Frankly, I found this book helpful on a number of levels. For instance, a business owner can use these insights to help target product marketing. Managers may get some interesting context into which to place employee actions. It's a very good book, well written and approachable.
Fussell succeeds at highlighting some of the peculiar quirks and habits of Americans of all classes, and although I found some to be a bit stereotyped, much of it rang painfully true. According to Fussell, the middle class is the most anxious about class. They tend to feel the need to affirm their superiority over the proles, and at the same time, are constantly trying to be more like the upper class. In contrast, the proles and the upper class both tend to accept their respective roles and thus are more inclined to be indifferent to what others think. The middle class also tends to shy away from anything potentially controversial or offensive, like ideology, so desperate are they not to jeopardize their fragile status. The upper class on the other hand, simply has no need for ideology or any type of idea that might intrude on their comfortable lives. Fussell comically points out that the upper class aren't bad people to hang around with as long as you don't expect to hear anything intelligent or original. Upper class people, along with some middle, tend to view anything British as superior and worthy of emulation. Proles tend to like bowling, polyester clothing (preferably with writing on it), and Super Bowl parties. Religious fundamentalism is also a sure sign of proledom. It should also go without saying that money does not equal class, and thus many seemingly upper class people, like film stars, are simply lower class people with a lot of money.
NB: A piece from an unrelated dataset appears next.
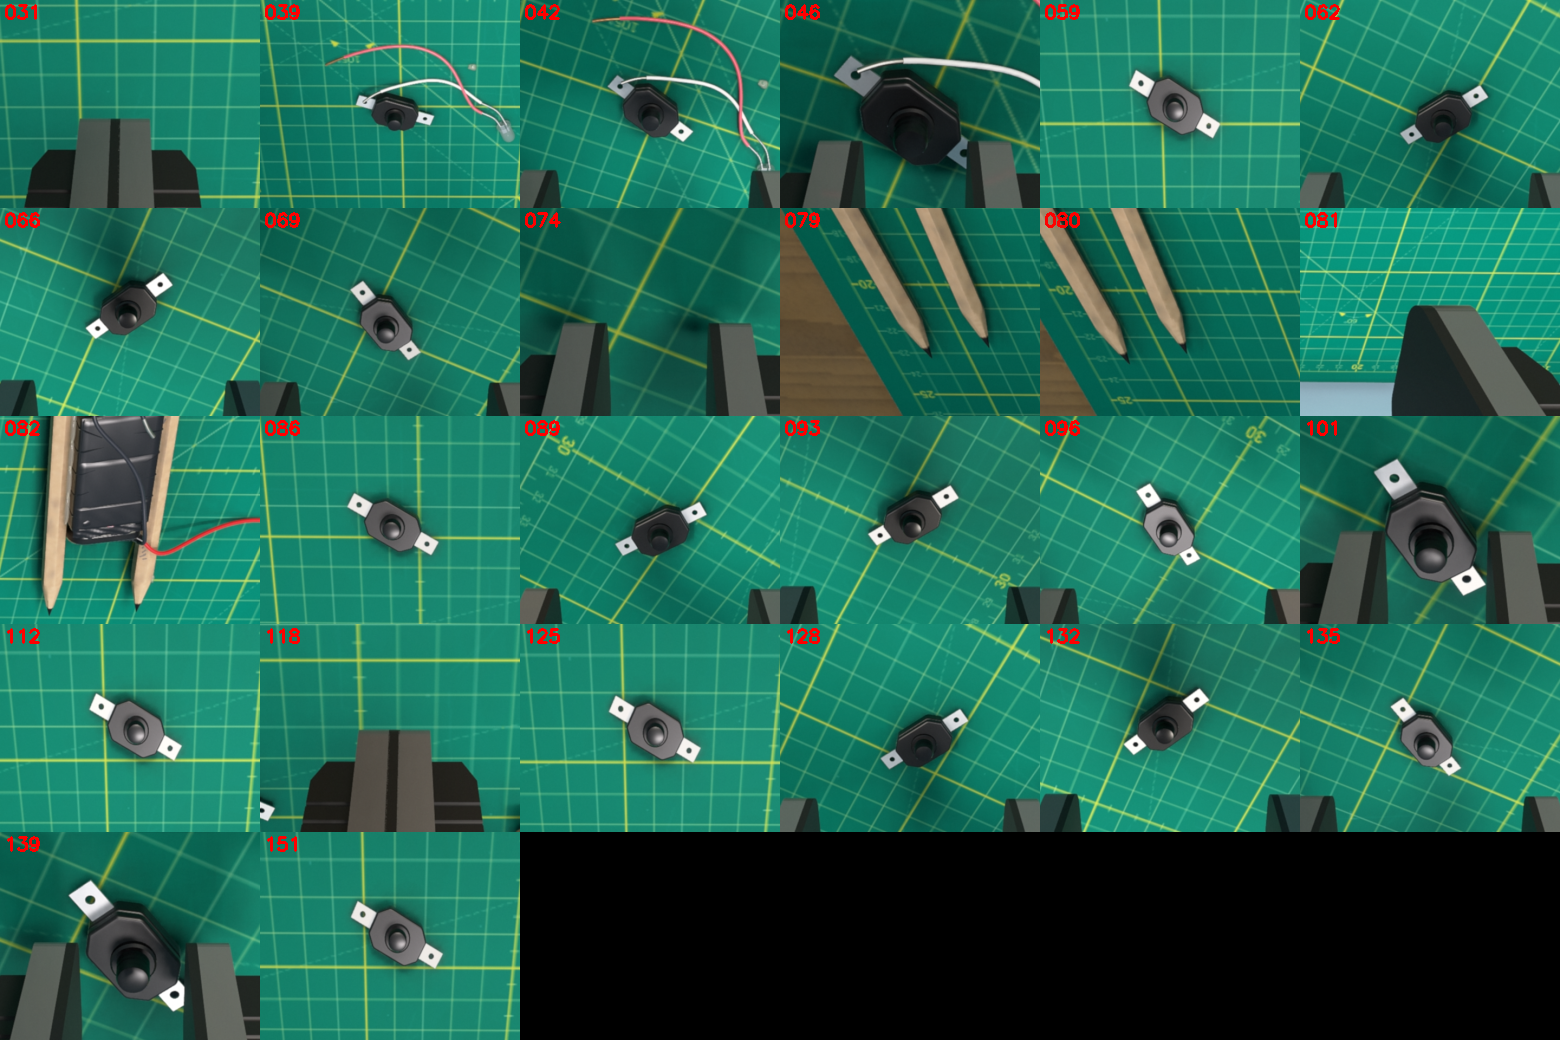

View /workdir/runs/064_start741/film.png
Apparently such seemingly innocuous statements like "have a nice day" are betrayers of low class, and have been known to cause some embarrassment to those among the uppers. They seem to be unsure how to respond to such prolish figures of speech. Never compliment an upper class person on their home furnishings, as it goes without saying that they have nice things and calling attention to it suggests impudence. Fussell can't resist making digs at Presidents Ronald Reagan and Richard Nixon, both of whom he pegs as hopelessly middle (or worse) class, posing as uppers. In fact, it is the middle class whom Fussell seems to have the most disdain for, as he sees them as essentially lower class people pretending to be upper class.
If you read all but the last chapter, you would swear that Fussell is an arrogant, contemptuous, elitist who thrives off of belittling others. In fact he does come across as quite obnoxious and overdramatic at times, but it turns out that this is, after all, a call for individualism and non-conformity. I was pleasantly surprised when Fussell ultimately rebuked all classes and urges us to do the same. He invites us to join the "X category" where the members make their own rules and find their own way through "a strenuous effort of discovery in which curiosity and originality are indispensable." So, there is surely something in here to offend just about everyone, but if you can take it, I guarantee that you will come out the other side with a better understanding of American society and your place in it. 4 stars.